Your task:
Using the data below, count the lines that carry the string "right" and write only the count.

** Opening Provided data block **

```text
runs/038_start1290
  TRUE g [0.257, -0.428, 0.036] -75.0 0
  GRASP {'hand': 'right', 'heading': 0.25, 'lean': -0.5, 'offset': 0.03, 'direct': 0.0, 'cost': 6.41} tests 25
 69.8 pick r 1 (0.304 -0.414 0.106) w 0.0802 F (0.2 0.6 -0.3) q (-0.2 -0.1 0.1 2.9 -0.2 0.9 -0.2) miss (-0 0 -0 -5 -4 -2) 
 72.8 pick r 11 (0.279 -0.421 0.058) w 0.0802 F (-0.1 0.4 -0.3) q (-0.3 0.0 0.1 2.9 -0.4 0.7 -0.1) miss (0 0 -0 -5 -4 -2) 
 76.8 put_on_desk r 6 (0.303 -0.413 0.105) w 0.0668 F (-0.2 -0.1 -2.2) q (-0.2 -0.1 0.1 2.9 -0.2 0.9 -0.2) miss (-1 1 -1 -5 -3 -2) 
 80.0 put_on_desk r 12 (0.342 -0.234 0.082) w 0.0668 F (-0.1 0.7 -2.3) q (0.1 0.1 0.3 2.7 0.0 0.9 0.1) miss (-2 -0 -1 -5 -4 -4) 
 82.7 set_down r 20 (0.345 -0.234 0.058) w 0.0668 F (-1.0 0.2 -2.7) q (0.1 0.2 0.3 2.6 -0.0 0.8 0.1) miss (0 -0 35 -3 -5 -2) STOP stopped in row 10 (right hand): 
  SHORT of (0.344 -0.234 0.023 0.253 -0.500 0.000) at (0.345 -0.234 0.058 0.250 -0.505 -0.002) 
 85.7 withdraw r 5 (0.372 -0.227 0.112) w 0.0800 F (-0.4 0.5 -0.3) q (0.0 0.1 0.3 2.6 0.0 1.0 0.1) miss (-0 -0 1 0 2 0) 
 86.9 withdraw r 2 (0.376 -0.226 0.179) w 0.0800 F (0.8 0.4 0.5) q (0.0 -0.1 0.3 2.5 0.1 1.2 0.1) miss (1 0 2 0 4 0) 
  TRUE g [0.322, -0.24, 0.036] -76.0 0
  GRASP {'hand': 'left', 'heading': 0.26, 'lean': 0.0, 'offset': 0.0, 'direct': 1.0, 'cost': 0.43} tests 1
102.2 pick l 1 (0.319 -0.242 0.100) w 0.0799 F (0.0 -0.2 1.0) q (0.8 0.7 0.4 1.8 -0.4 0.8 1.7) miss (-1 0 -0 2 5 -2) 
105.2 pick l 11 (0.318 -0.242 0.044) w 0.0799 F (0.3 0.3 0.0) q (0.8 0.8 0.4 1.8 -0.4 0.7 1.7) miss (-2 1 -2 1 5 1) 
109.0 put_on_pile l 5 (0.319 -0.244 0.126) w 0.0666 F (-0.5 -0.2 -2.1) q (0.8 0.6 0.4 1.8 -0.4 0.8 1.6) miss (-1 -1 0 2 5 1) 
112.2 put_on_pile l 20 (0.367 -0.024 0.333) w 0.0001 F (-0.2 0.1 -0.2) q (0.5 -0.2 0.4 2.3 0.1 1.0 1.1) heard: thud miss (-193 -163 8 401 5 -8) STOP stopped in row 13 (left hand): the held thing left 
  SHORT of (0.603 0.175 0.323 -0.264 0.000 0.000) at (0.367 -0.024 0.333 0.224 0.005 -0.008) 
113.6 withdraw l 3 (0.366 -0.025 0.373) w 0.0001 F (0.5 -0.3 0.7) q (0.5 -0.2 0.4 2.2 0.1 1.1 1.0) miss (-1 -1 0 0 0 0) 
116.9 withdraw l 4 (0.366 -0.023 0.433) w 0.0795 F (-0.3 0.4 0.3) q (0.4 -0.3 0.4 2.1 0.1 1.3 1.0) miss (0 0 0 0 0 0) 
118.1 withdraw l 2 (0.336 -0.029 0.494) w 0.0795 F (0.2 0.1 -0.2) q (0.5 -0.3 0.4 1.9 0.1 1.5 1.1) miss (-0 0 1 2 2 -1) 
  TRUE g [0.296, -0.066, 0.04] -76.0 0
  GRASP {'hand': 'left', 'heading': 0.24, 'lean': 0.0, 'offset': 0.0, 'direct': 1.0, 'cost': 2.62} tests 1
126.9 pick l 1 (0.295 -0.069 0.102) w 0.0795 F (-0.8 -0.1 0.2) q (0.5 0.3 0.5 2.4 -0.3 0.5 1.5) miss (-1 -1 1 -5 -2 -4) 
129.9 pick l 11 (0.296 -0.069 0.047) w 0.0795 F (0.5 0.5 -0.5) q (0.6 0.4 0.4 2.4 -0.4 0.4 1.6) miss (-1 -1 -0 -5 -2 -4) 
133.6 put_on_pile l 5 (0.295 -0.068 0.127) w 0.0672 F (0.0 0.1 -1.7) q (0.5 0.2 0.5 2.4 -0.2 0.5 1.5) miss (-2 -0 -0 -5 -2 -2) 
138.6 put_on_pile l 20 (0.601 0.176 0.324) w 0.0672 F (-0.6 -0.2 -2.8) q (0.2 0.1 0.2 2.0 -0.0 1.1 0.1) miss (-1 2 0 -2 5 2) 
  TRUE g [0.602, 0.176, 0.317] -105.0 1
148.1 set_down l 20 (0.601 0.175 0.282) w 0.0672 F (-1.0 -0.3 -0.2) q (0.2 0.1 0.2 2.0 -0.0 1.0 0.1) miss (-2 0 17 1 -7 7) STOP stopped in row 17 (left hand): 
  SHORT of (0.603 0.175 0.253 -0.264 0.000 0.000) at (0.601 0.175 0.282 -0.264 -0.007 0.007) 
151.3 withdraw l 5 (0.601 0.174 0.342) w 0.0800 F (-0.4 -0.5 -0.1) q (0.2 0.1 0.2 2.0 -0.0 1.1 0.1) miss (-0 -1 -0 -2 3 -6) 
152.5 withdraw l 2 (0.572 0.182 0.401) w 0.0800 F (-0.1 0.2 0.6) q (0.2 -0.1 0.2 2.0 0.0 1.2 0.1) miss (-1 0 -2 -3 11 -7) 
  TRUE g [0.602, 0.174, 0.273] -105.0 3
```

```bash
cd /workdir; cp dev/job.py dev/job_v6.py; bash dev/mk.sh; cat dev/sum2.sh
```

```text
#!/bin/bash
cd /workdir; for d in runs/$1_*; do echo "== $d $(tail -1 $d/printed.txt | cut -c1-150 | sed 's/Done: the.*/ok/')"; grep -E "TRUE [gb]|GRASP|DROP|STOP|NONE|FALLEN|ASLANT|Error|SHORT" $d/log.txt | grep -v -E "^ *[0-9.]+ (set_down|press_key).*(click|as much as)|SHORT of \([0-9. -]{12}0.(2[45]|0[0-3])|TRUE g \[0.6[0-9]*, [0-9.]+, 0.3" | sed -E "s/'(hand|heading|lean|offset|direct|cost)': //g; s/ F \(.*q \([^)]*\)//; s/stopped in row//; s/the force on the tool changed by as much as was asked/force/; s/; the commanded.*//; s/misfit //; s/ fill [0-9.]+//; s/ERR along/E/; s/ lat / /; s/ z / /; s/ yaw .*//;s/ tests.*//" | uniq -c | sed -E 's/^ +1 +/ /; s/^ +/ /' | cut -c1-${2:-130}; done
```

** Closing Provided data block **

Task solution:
2